Ek made no speeches but proceeded with the ceremonies of destruction immediately, beginning with the slow and studied sacrifice of a vampire rat. This he performed with his own hands, even though it cost him much in pain, for his arthritis was bad that morning.

‘Now,’ said Ek, ‘what I have done with a rat I will do with a human. Bring forward Jean Froissart!’

Froissart was dragged forward, flung down on an operating table and tied into place. Froissart lay there, staring upwards in terror. His heart was staccato. Master Ek loomed over him with a knife. Then Justina screamed.

‘Shabble!’ screamed Justina. ‘Kill them!’

Ek looked round wildly. There was no Shabble, no magical rescuer. Justina had bluffed. But her bluff had worked. While her guards were distracted, she had broken free, and ‘Stop her!’ cried Ek.

But already the Thrug had a wrecking iron in her hands. And Juliet Idaho had broken free — someone must have cut his bonds! — and had wrested a scimitar into his hands. And the guards were looking on in askance, residual loyalties to the Empress or to Trasilika making them hesitate rather than intervene.

‘A pardon,’ said Varazchavardan, looking at Ek.

‘Done!’ said Ek.

Thus did Aquitaine Varazchavardan plead with Master Ek for a priestly pardon for any and all sins he might have committed during the years of the rule of the Family Thrug on Untunchilamon; and Ek granted him that pardon.
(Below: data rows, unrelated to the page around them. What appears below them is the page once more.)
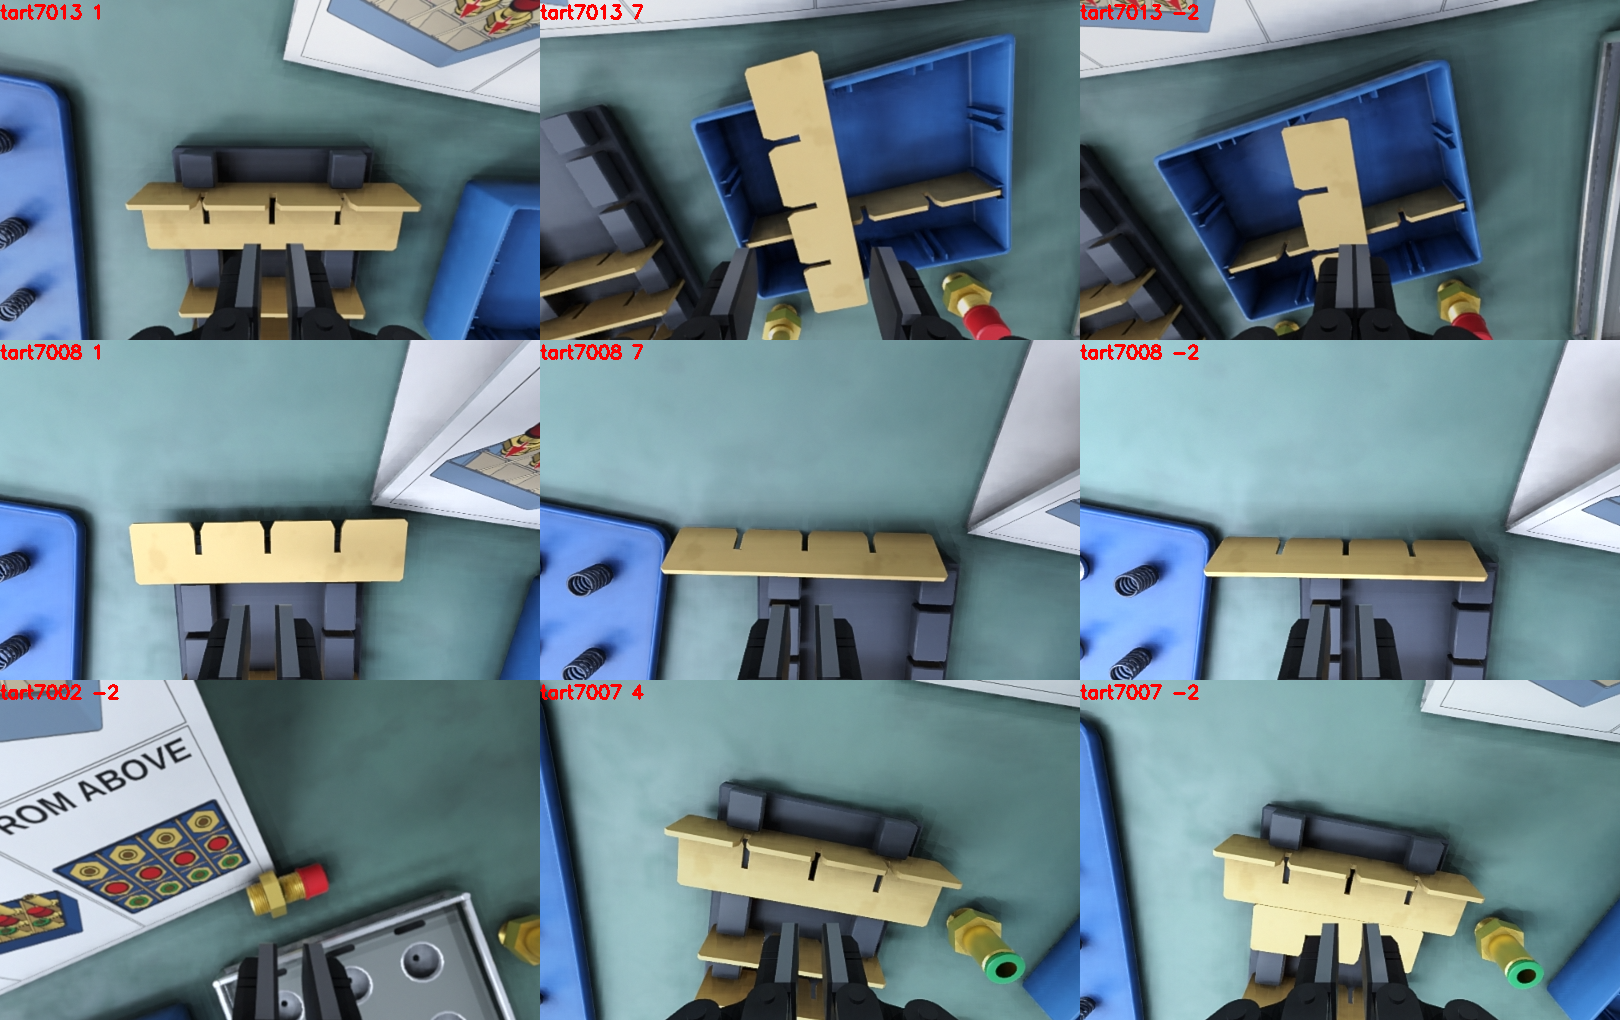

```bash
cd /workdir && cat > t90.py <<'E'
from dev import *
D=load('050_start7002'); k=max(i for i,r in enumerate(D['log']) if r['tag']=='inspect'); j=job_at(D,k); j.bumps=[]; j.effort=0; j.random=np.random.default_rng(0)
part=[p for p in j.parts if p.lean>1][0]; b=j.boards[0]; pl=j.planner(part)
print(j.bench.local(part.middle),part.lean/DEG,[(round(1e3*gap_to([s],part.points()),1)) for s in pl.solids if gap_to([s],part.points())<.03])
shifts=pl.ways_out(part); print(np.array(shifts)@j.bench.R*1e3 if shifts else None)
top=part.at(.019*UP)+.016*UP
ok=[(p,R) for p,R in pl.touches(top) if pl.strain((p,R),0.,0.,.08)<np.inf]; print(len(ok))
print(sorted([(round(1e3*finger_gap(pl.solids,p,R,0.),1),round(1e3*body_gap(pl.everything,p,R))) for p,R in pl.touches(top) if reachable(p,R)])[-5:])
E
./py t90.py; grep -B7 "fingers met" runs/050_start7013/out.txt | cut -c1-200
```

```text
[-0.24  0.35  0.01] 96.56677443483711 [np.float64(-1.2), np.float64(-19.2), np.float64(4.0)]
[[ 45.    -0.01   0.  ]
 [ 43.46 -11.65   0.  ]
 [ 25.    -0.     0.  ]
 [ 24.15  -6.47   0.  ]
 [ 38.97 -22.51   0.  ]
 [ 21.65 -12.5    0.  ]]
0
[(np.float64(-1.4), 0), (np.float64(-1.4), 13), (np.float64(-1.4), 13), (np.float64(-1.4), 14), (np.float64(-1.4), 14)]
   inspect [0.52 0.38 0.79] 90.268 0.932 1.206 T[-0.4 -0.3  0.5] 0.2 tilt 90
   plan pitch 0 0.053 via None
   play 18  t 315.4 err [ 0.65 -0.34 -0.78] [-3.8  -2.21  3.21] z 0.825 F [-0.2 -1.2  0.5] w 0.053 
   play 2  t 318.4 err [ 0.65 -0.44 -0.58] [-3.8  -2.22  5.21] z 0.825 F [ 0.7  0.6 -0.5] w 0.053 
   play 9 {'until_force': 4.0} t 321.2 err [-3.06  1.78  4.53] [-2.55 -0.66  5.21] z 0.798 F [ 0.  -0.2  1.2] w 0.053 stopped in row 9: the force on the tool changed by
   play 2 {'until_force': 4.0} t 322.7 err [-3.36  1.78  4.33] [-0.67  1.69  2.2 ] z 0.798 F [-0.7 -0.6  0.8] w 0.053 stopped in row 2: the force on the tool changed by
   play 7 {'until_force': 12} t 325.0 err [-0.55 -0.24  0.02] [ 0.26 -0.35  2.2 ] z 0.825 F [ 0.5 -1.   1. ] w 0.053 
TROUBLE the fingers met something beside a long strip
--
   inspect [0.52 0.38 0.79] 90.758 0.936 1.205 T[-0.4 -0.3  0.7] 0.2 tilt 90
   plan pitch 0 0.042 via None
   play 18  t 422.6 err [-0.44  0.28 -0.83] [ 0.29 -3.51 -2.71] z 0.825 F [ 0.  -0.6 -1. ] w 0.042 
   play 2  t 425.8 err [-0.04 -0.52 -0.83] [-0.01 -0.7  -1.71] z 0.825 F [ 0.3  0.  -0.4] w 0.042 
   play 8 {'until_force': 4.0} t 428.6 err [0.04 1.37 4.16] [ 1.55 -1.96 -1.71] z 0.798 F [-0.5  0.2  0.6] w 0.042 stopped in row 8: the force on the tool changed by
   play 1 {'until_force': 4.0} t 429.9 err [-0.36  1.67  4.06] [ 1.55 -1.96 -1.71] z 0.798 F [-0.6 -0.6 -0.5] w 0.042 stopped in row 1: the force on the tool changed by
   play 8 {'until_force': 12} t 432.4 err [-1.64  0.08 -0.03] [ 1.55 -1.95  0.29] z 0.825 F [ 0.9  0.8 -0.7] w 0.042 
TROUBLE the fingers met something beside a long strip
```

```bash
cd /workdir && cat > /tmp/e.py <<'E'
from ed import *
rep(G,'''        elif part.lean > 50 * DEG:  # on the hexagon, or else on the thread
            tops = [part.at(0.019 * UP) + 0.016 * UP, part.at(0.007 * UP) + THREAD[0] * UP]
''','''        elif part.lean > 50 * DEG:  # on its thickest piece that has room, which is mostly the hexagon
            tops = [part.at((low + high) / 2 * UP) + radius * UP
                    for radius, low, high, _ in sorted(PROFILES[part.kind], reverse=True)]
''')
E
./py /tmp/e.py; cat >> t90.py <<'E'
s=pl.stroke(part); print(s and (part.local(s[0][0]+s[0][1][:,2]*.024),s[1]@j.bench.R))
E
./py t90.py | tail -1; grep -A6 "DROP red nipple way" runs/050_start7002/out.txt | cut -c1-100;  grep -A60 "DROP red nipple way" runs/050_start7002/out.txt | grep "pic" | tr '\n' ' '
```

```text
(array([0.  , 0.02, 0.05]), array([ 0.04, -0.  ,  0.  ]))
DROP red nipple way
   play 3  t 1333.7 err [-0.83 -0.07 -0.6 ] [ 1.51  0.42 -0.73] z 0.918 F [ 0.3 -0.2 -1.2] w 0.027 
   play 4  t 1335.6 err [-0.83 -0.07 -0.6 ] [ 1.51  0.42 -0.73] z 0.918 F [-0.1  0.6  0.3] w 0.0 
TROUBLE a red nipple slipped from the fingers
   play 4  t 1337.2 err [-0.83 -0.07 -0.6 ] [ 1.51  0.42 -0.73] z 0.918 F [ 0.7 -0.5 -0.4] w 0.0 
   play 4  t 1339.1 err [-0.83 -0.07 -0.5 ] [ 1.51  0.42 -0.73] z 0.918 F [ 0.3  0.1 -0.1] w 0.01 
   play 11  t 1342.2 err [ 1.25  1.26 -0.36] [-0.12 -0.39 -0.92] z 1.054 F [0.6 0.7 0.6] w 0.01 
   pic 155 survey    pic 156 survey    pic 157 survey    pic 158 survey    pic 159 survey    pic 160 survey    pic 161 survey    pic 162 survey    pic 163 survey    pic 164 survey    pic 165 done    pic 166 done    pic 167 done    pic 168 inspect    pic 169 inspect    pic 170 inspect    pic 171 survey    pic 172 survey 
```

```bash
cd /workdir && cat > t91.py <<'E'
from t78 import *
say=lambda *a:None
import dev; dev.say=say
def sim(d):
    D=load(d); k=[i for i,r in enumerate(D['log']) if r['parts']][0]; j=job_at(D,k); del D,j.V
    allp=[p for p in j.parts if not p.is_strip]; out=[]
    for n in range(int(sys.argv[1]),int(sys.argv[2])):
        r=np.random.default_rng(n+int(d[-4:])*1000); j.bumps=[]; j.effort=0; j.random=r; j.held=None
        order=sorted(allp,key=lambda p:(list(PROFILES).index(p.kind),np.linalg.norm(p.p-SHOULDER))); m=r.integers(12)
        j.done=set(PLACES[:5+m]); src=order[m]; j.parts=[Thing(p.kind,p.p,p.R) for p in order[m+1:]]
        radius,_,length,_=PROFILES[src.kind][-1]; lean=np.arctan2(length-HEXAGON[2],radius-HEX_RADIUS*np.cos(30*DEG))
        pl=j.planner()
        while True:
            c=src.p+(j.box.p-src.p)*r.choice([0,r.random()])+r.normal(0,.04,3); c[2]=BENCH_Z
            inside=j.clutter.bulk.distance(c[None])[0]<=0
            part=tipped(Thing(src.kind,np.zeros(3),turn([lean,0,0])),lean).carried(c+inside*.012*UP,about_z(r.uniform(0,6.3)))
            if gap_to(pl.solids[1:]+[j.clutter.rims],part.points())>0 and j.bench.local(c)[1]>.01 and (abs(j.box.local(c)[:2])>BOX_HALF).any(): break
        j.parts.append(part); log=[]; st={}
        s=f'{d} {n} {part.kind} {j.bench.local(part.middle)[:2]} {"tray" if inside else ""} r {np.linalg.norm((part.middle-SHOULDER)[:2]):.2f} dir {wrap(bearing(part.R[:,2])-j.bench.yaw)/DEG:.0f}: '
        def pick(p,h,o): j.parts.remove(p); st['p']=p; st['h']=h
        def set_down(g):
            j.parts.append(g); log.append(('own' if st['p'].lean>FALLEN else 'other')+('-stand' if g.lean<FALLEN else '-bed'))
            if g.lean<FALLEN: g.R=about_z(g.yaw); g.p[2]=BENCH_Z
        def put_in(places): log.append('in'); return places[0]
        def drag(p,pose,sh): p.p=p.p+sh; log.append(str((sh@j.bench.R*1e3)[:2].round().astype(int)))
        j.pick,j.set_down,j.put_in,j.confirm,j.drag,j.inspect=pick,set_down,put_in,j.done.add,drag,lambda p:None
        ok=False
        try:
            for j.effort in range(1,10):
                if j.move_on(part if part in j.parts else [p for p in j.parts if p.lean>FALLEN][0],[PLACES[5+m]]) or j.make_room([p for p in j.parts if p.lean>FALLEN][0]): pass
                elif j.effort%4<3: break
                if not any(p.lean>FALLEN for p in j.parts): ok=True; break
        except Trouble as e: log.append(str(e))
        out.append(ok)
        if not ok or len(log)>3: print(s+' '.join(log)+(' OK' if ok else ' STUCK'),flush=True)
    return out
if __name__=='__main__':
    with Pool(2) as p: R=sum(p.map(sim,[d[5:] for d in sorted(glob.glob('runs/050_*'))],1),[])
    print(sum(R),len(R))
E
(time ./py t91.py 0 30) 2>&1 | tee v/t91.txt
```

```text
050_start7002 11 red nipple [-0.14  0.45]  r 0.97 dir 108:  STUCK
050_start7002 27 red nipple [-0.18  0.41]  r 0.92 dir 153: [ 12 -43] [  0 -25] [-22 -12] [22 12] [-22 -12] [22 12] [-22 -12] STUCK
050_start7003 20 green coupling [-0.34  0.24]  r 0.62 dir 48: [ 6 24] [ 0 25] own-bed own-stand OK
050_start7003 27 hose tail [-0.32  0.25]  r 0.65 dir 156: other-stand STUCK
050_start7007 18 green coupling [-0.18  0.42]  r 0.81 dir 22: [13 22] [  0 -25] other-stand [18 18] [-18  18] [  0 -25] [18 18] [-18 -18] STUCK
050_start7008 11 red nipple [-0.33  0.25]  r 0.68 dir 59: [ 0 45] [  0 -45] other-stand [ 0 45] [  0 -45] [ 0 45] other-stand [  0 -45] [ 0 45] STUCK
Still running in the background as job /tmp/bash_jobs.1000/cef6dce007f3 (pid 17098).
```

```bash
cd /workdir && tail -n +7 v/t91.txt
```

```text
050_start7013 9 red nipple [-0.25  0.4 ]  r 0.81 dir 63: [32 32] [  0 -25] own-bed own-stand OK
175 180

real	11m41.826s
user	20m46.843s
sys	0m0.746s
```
Whereupon Varazchavardan threw forth his hands and cried:

‘Bobskabo! Bobskabo! Bro!’

Thus he conjured into life a huge and hideous monster with half a thousand fangs. Purple were its feet, and its legs were twenty in number. Its muscles pumped outwards like dough rising with miraculous speed. It roared. Then it advanced upon Justina Thrug and Juliet Idaho, meaning to destroy them.

Not to be outdone, Nixorjapretzel Rat threw out his own hands and cried:

‘Mikrandabor! Mikrandabor! Splotch!’

Instantly, another monster materialized. This one was orange, and spindly, and was pocked all over with little blue sores, and looked in the worst of tempers imaginable.

Snarling savagely, Rat’s monster attacked that which had been created by Varazchavardan. The two monsters tore each other to bits in moments, whereupon both melted into pools of a watery pink liquid which smelt like crushed sugar cane. Varazchavardan wrested a spear from the nearest soldier and began to beat the hapless Rat with the butt of the thing.